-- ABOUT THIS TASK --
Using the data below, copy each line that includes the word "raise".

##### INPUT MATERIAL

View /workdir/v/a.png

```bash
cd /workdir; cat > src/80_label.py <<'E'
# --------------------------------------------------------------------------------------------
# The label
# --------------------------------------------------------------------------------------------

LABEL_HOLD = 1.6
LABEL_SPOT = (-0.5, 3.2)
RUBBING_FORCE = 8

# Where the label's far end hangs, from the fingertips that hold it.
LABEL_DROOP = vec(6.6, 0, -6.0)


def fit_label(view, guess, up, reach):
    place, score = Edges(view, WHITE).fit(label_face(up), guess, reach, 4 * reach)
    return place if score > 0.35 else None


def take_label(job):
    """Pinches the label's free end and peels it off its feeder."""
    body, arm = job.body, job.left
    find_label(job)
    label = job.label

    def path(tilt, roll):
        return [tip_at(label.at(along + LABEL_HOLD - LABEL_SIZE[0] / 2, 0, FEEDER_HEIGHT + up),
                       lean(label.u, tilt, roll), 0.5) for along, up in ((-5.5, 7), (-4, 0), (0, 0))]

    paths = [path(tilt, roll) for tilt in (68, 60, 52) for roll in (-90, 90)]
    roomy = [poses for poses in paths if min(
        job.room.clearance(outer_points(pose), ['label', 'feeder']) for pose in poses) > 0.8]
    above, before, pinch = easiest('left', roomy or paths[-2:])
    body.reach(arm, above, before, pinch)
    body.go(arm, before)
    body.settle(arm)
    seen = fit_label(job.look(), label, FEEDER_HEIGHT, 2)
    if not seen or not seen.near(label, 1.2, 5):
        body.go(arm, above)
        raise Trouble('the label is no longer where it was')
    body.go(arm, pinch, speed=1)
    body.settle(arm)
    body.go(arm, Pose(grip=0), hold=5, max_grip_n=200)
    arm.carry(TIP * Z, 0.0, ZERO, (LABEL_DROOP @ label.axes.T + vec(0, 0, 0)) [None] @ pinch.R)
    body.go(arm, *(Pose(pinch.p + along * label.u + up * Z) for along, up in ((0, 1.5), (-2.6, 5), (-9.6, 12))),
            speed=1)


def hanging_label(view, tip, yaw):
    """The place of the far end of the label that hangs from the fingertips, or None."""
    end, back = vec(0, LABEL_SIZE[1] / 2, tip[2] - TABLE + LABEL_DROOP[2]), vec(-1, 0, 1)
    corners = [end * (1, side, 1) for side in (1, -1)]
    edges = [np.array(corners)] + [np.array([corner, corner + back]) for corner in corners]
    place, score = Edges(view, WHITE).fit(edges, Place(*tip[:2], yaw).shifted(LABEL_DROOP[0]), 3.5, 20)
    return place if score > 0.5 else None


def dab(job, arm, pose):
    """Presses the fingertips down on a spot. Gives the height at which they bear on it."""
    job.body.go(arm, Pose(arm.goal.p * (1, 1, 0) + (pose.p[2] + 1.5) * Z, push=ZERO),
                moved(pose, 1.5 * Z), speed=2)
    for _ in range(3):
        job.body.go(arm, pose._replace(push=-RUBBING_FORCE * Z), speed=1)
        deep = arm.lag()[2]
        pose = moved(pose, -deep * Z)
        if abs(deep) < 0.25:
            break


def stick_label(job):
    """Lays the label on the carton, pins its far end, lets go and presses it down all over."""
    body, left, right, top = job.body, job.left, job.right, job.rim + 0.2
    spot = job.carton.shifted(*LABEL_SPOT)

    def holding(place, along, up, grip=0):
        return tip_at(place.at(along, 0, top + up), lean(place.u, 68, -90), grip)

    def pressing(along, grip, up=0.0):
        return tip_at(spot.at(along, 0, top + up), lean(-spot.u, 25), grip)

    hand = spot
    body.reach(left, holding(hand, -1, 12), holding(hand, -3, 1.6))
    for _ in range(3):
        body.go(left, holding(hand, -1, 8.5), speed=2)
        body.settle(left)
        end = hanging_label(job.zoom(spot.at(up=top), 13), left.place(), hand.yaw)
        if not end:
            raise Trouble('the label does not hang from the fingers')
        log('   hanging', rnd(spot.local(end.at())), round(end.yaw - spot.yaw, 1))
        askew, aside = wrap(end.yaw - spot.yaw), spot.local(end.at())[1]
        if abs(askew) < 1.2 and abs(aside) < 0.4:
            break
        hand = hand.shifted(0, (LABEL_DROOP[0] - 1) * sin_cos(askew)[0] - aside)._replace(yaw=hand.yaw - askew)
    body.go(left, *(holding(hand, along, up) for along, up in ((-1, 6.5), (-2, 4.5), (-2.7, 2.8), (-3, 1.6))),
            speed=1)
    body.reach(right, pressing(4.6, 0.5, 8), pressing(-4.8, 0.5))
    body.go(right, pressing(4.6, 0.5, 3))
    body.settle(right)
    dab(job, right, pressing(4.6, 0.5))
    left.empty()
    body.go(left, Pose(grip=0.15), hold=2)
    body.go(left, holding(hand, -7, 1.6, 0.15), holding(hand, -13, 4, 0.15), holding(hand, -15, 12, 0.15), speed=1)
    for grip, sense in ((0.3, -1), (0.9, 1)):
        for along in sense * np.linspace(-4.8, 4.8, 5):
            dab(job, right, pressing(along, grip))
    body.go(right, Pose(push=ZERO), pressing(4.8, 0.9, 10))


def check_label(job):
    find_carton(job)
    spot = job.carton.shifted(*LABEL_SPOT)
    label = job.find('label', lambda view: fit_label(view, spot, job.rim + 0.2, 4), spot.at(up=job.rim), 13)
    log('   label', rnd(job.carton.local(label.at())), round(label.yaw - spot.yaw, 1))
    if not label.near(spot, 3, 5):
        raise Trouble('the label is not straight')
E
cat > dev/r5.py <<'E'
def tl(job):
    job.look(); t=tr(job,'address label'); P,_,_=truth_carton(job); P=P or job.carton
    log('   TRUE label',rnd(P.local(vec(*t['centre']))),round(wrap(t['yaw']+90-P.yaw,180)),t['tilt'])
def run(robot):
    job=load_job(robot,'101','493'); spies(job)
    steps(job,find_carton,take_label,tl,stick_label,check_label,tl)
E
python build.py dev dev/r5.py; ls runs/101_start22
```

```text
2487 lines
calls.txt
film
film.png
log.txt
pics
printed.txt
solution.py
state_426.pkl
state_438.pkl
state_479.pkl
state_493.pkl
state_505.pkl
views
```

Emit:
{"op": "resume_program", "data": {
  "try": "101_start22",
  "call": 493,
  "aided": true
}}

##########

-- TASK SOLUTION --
        raise Trouble('the label is no longer where it was')
            raise Trouble('the label does not hang from the fingers')
        raise Trouble('the label is not straight')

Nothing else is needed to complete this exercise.